Rethinking the Context

1 Language Policy

Taking Stock in a Changing Context

Li Wei and Helen Kelly-Holmes
DOI: 10.4324/9781003125839-1

Introduction

In this chapter, we apply our different but complementary foci to examining how the key concepts of language policy have evolved over the last two decades in response to socio-political disruptions and how they might continue to change in the future. We also want to raise new, further questions that need to be explored and debated, given the ever-changing context, particularly in relation to the emergence and integration of smart technology into our everyday lives. The chapter is constructed as a dialogue in which we discuss and evaluate these key disruptions from our particular perspectives on language policy: Helen Kelly-Holmes works on the economic dimensions of multilingualism, focussing for example on advertising and the concept of linguistic fetish, and language policy with a particular interest in minority languages. Her focus has always been on mediated language, and for that reason she is particularly interested in the role of technology. Li Wei’s work is around everyday multilingual practices in families and communities. In particular, he has studied community language schools for immigrant and ethnic minority children in the UK as well as Family Language Policy in transnational families. He has contributed to the development of the concept of translanguaging. The chapter is structured as a reciprocal interview between us. We believe these questions have wider implications for language policy research and practice and enable us to take stock as we move forward in this rapidly changing context. We are aware that we are offering more questions than answers, for example in relation to whether changing concepts of language and language policy are driven by social, economic, and technological changes or whether such changing conceptions are themselves driving change. In other words, the fascinating question of whether language policy is evolutionary or revolutionary remains deliberately open.
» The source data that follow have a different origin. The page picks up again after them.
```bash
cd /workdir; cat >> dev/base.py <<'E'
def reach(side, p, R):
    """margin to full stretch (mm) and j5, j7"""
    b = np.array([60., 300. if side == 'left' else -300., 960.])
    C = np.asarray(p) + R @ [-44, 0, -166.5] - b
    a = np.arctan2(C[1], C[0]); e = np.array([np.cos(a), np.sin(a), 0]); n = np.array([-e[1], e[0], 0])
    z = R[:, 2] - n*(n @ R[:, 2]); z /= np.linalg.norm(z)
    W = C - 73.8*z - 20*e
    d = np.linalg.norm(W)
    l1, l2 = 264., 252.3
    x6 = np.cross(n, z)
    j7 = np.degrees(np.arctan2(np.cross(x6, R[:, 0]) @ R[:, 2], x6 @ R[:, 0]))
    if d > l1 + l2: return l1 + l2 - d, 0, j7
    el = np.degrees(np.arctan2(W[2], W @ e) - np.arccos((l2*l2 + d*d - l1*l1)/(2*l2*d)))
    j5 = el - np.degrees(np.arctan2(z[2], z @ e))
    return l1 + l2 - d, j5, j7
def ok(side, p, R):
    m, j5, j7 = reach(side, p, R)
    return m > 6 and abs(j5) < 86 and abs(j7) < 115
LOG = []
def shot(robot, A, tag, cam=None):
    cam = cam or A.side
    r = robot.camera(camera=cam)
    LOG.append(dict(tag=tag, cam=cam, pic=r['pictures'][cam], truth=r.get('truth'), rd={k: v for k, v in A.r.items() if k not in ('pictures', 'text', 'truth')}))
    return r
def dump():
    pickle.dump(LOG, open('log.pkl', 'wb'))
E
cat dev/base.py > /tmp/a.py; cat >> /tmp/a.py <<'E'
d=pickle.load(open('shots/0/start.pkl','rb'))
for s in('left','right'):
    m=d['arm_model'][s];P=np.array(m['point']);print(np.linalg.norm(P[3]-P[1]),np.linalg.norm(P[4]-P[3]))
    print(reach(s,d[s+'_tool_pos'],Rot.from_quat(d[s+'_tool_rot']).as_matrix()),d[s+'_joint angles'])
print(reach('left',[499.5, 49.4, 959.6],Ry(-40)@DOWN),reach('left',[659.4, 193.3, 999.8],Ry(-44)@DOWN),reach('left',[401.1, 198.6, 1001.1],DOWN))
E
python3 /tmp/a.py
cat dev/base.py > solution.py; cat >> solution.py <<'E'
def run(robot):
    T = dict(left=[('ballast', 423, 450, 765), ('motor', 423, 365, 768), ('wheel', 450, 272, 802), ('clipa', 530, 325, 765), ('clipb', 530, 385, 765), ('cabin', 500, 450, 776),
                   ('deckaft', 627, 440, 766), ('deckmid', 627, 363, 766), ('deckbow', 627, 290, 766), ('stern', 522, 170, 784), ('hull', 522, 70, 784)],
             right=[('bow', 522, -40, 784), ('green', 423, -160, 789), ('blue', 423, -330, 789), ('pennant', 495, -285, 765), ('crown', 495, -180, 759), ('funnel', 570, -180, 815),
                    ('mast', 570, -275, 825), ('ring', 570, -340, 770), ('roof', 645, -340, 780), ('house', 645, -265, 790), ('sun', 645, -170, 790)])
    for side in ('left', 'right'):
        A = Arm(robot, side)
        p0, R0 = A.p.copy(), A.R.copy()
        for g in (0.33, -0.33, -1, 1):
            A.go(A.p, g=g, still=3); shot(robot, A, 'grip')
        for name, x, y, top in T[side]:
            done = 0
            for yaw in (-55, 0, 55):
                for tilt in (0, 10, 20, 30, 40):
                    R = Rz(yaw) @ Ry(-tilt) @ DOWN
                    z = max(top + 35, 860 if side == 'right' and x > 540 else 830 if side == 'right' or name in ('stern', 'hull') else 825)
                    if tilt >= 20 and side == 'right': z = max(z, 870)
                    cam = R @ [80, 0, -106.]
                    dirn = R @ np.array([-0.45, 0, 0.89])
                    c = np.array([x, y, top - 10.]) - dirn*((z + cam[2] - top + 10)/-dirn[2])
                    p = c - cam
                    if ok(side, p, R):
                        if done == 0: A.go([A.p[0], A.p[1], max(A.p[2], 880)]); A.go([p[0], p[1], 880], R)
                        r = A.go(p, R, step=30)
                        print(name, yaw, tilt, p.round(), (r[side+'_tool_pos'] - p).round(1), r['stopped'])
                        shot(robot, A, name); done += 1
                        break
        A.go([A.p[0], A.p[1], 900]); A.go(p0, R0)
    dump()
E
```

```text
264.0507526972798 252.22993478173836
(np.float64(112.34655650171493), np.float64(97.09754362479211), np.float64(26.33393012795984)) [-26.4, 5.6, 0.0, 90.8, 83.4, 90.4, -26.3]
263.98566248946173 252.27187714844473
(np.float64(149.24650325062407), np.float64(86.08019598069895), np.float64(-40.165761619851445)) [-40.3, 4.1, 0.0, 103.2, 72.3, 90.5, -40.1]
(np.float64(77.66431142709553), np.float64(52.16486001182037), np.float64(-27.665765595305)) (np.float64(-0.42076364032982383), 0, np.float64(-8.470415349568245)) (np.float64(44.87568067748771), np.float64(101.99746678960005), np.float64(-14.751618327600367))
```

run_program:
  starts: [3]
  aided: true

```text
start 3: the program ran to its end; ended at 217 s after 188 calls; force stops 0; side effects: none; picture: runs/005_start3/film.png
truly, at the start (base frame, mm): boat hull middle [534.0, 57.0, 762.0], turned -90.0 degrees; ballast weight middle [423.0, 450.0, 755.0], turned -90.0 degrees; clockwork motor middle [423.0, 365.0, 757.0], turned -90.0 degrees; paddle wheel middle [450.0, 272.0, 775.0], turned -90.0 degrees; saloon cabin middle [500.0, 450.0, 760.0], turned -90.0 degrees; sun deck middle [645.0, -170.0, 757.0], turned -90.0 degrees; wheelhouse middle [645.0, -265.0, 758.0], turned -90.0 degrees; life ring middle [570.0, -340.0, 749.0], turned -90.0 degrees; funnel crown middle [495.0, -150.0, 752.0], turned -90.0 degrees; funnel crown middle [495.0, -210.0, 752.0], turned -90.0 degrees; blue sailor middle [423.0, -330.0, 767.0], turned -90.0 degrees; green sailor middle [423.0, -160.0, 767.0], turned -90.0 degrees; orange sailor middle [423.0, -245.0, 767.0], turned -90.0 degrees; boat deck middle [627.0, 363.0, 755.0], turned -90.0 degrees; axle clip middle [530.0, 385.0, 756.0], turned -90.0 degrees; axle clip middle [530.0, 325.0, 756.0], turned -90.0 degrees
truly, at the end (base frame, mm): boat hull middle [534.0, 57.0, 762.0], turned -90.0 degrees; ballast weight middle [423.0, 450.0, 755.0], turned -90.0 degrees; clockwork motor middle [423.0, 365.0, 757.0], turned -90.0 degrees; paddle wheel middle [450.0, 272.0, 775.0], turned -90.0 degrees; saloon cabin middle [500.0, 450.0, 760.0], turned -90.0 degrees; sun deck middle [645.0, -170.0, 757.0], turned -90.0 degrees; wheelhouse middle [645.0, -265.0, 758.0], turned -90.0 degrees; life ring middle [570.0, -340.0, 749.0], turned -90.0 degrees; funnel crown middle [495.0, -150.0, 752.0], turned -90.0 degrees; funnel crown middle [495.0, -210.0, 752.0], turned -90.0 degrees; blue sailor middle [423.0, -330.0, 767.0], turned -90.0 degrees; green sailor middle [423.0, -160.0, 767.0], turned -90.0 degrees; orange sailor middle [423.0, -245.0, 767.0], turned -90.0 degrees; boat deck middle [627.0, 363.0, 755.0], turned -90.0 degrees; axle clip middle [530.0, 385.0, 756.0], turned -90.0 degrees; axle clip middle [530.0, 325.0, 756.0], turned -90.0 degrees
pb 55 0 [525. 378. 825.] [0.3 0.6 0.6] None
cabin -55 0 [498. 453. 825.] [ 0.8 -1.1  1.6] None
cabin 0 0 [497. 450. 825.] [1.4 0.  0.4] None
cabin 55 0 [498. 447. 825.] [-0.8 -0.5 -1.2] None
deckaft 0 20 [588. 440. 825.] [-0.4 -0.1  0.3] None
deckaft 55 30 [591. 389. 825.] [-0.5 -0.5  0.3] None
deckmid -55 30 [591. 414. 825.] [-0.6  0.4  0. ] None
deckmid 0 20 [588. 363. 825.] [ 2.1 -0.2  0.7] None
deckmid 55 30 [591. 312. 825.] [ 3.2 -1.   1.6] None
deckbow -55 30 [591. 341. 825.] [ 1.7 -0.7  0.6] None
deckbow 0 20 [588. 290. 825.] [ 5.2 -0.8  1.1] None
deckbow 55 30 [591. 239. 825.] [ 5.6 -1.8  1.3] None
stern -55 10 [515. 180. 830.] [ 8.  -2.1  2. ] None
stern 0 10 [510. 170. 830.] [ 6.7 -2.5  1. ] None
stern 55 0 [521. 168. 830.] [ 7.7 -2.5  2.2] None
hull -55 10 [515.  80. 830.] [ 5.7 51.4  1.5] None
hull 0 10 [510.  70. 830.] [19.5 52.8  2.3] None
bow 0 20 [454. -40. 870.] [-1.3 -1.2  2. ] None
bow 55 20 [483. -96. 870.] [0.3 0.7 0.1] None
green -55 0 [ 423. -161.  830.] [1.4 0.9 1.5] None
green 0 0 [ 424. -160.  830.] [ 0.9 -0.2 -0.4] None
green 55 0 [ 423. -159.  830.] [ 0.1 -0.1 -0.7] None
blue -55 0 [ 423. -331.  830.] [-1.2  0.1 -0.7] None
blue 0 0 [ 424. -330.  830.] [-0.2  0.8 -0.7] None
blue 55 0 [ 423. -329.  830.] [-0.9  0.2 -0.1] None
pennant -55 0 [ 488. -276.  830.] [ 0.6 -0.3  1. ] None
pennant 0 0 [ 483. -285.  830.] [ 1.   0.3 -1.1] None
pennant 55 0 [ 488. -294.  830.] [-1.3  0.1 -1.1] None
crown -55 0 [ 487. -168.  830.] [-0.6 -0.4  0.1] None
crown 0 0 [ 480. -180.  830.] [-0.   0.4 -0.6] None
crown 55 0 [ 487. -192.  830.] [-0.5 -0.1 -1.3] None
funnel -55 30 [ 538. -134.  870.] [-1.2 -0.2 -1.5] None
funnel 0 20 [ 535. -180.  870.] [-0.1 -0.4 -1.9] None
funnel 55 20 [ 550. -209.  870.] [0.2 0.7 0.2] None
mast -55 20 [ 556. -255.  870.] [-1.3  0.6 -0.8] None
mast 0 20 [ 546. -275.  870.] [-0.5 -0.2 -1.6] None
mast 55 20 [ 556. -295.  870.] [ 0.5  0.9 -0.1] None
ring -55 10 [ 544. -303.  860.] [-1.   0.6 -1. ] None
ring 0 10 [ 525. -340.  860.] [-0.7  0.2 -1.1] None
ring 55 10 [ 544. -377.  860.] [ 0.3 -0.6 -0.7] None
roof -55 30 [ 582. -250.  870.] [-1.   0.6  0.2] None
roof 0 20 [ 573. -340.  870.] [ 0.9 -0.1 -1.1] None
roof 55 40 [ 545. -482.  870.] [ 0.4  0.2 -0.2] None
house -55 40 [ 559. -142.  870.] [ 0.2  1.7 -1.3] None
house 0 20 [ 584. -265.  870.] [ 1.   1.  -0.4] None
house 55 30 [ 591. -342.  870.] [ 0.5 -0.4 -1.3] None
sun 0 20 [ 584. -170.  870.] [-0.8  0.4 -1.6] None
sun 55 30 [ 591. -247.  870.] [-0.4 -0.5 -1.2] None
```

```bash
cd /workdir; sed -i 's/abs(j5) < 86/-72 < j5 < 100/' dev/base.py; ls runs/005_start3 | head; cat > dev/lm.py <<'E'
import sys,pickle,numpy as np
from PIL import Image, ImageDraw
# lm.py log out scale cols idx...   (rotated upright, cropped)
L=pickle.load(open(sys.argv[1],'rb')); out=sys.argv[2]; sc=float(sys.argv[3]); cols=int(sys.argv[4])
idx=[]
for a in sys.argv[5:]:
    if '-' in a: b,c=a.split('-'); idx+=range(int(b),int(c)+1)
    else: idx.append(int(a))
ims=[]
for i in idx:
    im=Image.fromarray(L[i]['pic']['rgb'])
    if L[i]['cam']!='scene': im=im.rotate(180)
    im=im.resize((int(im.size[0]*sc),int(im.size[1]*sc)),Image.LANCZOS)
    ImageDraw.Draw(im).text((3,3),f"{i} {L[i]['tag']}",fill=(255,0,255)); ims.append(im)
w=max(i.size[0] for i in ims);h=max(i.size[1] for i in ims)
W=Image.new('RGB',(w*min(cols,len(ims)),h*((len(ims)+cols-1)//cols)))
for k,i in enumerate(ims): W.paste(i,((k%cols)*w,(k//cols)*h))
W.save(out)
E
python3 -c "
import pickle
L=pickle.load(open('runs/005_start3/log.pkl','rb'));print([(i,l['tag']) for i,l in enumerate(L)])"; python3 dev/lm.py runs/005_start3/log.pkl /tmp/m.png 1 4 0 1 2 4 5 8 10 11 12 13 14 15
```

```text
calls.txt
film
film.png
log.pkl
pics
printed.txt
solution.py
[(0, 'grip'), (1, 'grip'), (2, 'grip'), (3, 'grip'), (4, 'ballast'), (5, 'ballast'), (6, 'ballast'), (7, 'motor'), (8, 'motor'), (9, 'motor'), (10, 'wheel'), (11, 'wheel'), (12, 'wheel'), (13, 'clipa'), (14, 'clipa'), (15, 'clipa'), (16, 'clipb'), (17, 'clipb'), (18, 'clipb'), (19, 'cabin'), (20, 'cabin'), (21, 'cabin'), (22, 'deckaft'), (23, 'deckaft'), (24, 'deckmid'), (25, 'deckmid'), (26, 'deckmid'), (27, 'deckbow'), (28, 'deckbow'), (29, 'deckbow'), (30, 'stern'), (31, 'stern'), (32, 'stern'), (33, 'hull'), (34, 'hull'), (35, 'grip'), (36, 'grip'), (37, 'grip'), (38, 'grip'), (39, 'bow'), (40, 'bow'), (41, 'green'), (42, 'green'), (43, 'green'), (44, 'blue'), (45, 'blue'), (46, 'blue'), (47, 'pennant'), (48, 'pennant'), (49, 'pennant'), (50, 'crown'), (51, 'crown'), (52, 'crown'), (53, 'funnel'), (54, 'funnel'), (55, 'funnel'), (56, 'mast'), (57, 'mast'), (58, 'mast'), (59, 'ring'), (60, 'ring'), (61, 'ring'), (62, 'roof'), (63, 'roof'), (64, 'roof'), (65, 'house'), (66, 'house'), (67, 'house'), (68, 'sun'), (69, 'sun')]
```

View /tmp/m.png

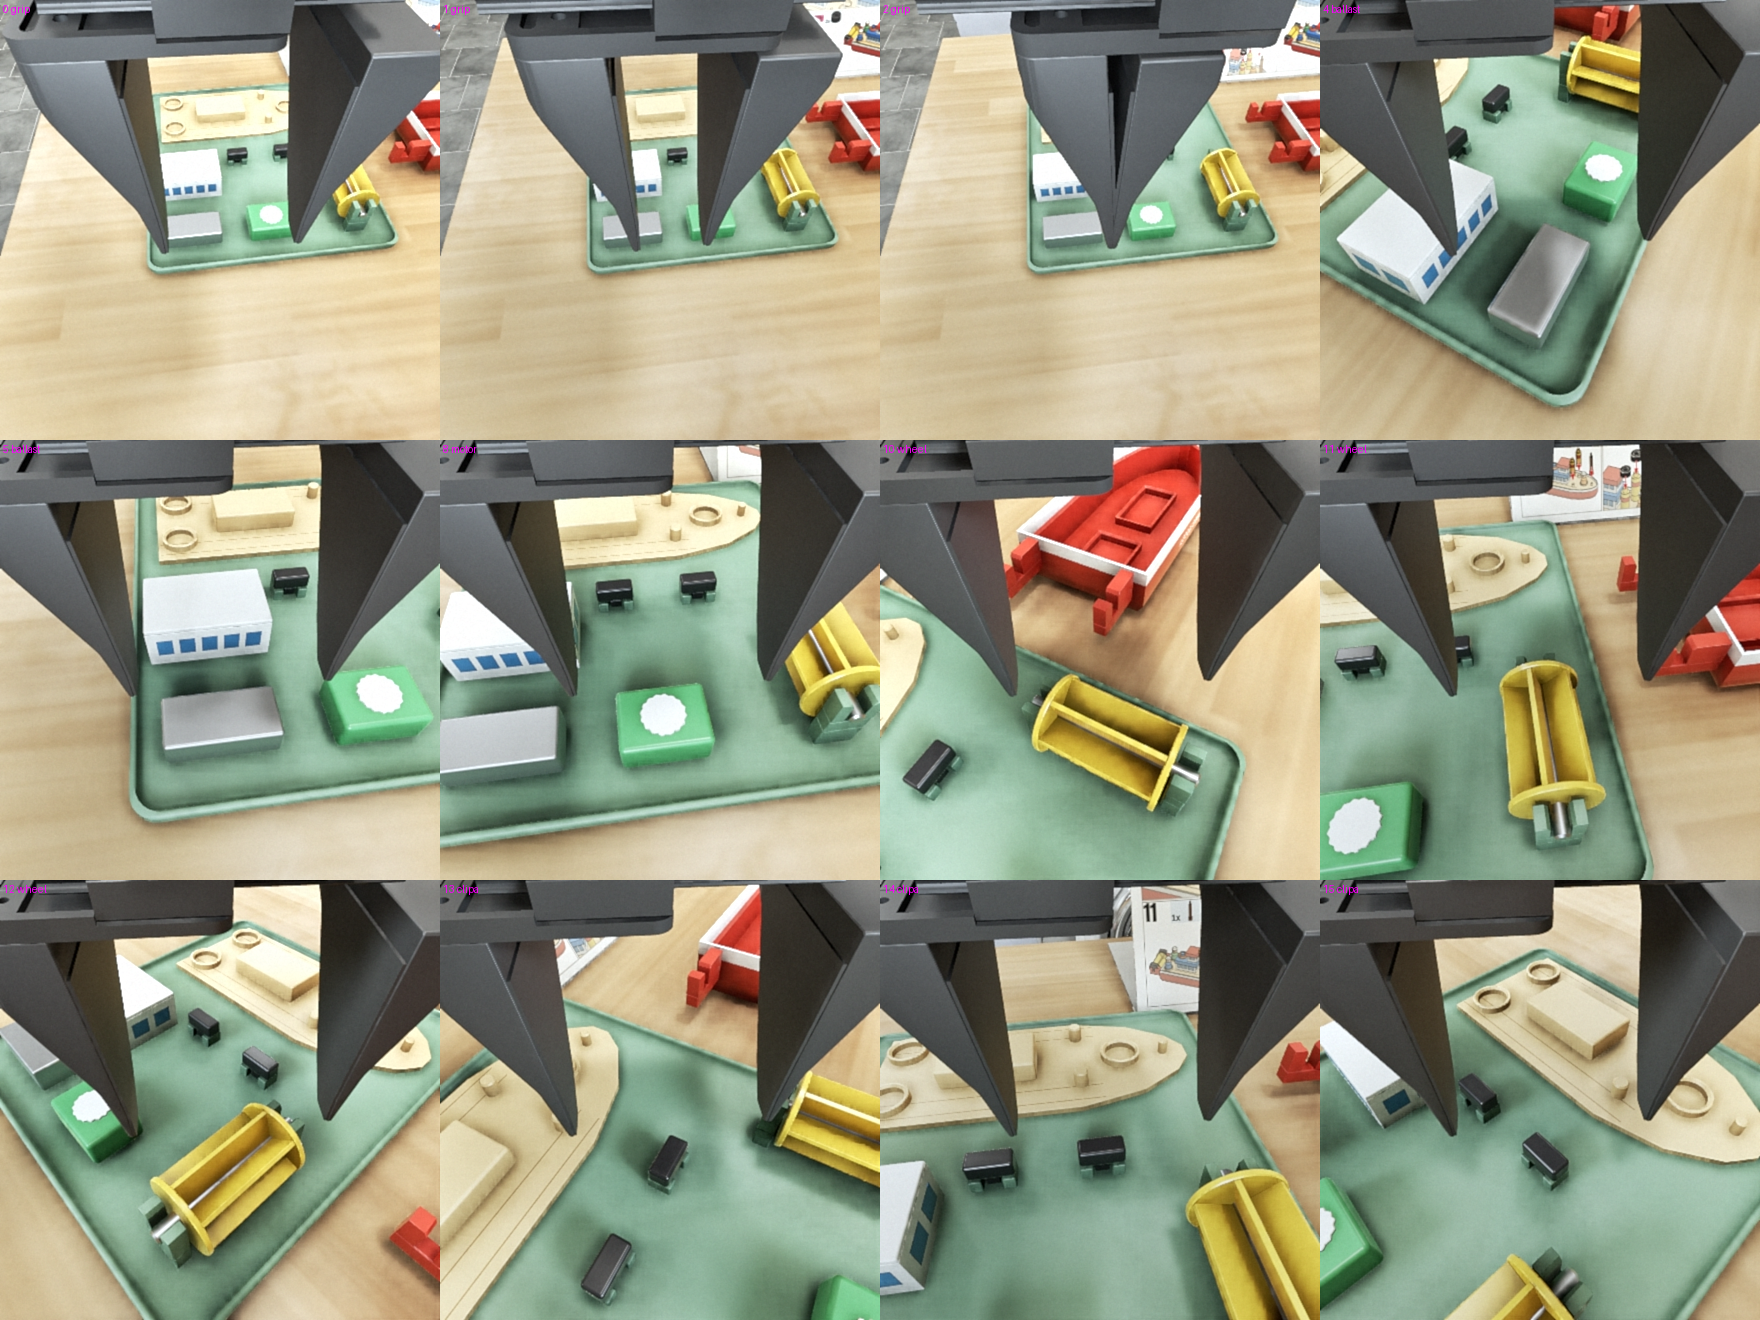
Li Wei: How fit is language policy for twenty-first-century challenges?

Helen: When I read articles framed within language policy, I often question whether the concept, the term, and the key tenets are in fact useful and relevant in today’s world and whether studying language policy forces complex problems into simple frameworks. For example, the nineteenth-century narrative of one language = one people = one territory still underpins, no matter how it might be resisted, for better or worse, most minority language revitalisation movements and policies as well as studies of national policy. Twentieth-century concepts and assumptions also underpin much contemporary research in language policy, most notably the idea that language policy can fix both language problems and/or social problems. So, language policies at macro or state levels or at meso levels within schools and other institutions can be implemented to redress inequalities – individual and societal – and address injustice. This conceptualisation of language policy seems to me to rest on the same assumptions, namely that we know what language is and how to do it (and we all agree on this), we can do things to it, we can control and direct it, and we can manage people’s behaviours around it and attitudes to it (see, e.g., Nekvapil and Sherman 2015).
It goes without saying that these understandings have been and are being continuously challenged. For example, Kathryn Woolard’s (2016) work on linguistic authority in relation to Catalan has challenged a perhaps often too easy assumption about where power and agency lie in language policy. Deborah Cameron’s (2005) concept of verbal hygiene showed how language management does not just happen in relation to different languages and that the need to manage and control what, how, and where others speak is a widespread, deep-seated tendency that often has very little to do with language. With language policing, Jan Blommaert et al. (2009) attempted to identify that there can be multiple, competing centres of normativity and policymaking, and to show that these can be powerful and impactful, and that there is more going on than just the top-down and meso levels. We have moved away from the idea that only governments and institutions make language policy and towards the idea that we are all constantly making language policies – sometimes contradictory ones – throughout the course of our lives, perhaps even of our day, and attempting to monitor and control our own and others’ language behaviours (Shohamy 2006). The “new speaker” concept (O’Rourke and Ramallo 2013) also introduced a new dimension to language policy by attempting to address the difficulties that learners experience when they attempt to acquire a minoritised language and in the process challenge the language = people = territory tenet. As Alexandra Jaffe (2007) pointed out, revitalisation efforts actually need these fluid and flexible constructions of speakerhood. To succeed, such efforts need not only new speakers, who are to be created and encouraged through acquisition policies, but also those new speakers need to be able to have a relationship with the language and to stake a claim and not be excluded from ownership, not least if they are to continue to support language policy and planning efforts by their respective governments and regional authorities. Language policy’s assumptions have also been challenged by the evolution of “translanguaging” (Garcia and Li 2014) as a way to describe a phenomenon that is very real in all of the domains that are of interest to language policy but that evades capture and understanding by many traditional frameworks and methodologies of language policy.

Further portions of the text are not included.